After lightly sedating the patient and giving medication to numb the throat, the doctor inserts an endoscope. This is a long, flexible, lighted tube with a camera. The doctor inserts it through the mouth, throat, and stomach into the small intestine. The endoscope is connected to a computer and screen. The doctor guides the endoscope and injects a special dye into the pancreatic or bile ducts that help the pancreas, gallbladder, and bile ducts appear on the screen while x rays are taken.

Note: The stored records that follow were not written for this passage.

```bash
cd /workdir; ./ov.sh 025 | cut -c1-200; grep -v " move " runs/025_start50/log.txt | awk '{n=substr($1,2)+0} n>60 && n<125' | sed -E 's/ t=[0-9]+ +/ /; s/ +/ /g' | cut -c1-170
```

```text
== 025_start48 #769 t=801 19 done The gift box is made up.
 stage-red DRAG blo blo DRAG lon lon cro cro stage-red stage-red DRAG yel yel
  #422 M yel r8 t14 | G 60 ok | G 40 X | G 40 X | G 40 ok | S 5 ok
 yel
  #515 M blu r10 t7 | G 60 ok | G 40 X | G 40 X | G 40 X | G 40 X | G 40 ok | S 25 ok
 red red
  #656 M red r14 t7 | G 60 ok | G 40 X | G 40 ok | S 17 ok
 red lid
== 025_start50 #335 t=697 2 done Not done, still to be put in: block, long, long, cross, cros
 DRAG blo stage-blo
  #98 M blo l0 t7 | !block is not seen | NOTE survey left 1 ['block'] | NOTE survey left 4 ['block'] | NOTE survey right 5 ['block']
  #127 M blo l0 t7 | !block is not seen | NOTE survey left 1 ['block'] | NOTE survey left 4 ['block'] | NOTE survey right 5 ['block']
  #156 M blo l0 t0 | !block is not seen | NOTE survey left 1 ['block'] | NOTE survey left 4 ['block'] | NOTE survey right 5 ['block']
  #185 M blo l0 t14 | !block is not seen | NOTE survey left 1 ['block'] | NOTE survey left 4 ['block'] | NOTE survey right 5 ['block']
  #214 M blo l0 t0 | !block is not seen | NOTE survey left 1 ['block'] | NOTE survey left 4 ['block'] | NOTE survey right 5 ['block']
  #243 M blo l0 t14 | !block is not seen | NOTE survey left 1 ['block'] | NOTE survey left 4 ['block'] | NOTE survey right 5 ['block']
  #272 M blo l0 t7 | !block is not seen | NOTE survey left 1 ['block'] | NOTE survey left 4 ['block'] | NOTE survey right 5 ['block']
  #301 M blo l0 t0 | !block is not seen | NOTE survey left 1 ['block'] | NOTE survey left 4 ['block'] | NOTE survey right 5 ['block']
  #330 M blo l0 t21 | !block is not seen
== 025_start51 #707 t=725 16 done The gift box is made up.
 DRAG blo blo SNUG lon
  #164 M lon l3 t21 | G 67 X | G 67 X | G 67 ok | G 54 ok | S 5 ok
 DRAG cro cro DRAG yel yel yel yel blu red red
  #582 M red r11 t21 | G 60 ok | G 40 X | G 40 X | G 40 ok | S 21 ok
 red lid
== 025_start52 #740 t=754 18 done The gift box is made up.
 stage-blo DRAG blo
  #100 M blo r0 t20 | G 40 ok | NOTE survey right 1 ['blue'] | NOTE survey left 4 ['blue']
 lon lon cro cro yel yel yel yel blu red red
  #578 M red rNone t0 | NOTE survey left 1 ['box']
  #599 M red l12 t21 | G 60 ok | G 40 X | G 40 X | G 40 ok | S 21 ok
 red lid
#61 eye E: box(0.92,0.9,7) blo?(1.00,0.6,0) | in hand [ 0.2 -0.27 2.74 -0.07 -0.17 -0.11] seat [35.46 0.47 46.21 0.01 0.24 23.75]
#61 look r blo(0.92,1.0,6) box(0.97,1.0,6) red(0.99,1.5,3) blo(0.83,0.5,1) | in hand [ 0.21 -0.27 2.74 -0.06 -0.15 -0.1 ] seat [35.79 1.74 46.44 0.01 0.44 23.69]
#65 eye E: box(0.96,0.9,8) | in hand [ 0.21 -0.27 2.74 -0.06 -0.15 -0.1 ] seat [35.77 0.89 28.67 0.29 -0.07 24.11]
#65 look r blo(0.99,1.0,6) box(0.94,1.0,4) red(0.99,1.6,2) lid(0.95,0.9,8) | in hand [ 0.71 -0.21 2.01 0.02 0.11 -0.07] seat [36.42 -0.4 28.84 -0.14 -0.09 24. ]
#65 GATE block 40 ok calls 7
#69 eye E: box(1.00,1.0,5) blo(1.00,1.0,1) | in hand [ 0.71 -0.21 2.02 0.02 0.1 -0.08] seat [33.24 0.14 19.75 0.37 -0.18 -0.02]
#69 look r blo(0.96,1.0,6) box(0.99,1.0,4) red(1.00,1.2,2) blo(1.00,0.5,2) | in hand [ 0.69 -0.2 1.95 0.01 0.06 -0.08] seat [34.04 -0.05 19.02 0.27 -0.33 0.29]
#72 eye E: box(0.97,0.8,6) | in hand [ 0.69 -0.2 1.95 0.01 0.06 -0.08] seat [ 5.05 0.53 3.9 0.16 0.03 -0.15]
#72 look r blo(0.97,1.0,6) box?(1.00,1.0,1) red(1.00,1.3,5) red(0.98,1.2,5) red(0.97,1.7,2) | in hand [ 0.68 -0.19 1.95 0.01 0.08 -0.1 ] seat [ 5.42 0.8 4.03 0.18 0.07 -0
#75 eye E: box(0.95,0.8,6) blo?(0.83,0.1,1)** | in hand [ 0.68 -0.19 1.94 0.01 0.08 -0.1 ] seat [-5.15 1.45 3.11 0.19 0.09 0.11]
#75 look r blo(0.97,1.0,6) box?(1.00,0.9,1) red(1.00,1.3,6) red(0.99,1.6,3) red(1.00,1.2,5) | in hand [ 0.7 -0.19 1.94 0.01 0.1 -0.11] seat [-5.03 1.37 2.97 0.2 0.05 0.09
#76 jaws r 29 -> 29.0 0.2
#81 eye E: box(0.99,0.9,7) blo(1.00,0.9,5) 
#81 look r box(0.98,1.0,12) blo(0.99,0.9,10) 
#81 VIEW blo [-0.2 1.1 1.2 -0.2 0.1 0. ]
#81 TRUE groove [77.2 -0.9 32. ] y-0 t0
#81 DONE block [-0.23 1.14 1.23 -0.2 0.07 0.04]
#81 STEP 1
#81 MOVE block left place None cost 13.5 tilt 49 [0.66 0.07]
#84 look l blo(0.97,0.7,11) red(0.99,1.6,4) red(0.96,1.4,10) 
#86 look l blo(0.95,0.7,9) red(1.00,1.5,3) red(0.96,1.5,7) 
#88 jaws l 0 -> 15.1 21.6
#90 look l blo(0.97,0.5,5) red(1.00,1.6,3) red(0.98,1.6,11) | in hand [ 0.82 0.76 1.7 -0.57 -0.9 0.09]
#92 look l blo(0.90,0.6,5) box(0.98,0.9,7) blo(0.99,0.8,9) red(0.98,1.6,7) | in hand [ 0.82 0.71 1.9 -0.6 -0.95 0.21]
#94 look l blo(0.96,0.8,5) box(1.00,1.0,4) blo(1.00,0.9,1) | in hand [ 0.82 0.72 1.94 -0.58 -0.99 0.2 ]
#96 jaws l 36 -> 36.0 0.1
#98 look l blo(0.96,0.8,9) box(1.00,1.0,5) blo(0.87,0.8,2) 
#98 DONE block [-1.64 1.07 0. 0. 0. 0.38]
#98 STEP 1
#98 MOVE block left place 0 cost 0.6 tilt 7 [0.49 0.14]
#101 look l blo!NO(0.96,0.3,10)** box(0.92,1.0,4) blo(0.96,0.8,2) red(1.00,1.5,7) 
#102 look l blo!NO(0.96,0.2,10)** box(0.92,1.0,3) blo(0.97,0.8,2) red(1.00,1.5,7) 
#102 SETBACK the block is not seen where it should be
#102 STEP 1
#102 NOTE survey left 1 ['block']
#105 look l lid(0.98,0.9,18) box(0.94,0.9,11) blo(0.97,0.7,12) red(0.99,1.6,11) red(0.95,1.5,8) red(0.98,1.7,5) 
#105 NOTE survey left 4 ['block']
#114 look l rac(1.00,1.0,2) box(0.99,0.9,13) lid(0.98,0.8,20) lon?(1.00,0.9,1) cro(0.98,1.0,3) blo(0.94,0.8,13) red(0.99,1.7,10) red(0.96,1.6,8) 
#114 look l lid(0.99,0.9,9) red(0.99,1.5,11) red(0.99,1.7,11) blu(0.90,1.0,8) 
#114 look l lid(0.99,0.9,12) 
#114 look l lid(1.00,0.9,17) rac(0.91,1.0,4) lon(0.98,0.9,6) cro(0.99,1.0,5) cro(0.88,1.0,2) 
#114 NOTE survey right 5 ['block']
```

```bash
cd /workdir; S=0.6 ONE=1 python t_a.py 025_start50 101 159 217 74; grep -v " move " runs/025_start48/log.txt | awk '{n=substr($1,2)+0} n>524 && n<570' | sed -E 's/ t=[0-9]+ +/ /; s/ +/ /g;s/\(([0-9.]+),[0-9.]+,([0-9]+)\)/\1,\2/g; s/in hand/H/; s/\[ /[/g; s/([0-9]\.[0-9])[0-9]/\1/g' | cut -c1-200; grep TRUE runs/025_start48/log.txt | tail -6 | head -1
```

When the doctors are performing ERCP, the following procedures can be made:

  • Sphincterotomy used to create a tiny cut to enlarge the duct opening by using a small wire on the endoscope.
  • Gallstone removal. The endoscope is used to remove pancreatic or bile duct stones with a tiny basket. Gallstone removal is sometimes performed along with a sphincterotomy.
  • Stent placement. Using the endoscope, the doctor places a tiny piece of plastic or metal that looks like a straw in a narrowed pancreatic or bile duct to keep it open.
  • Balloon dilatation. Some endoscopes have a small balloon that the doctor uses to dilate, or stretch, a narrowed pancreatic or bile duct. A temporary stent may be placed for a few months to keep the duct open.

When the patient is dealing with chronic pancreatitis, the patient will require hospitalization for pain management, IV hydration, and nutritional support. When the person is losing weight, nasogastric feedings may be necessary for several weeks.

The synthetic pancreatic enzymes are also prescribed to help the pancreas secrete enough of these enzymes.The doctor’s recommendation might be to take these enzymes during every meal. They help the patient to digest food and regain some weight. The next action will be to establish together with the patient a nutrition diet. The diet should be low in fat and include frequent and small meals. The dietitian has a very important role at this stage. Moreover, in order to cope with chronic pancreatitis, the patient will have to drink plenty of fluids and limit the intake of caffeine.

People with chronic pancreatitis are strongly advised not to smoke or consume alcoholic beverages, even if the pancreatitis is mild or in the early stages.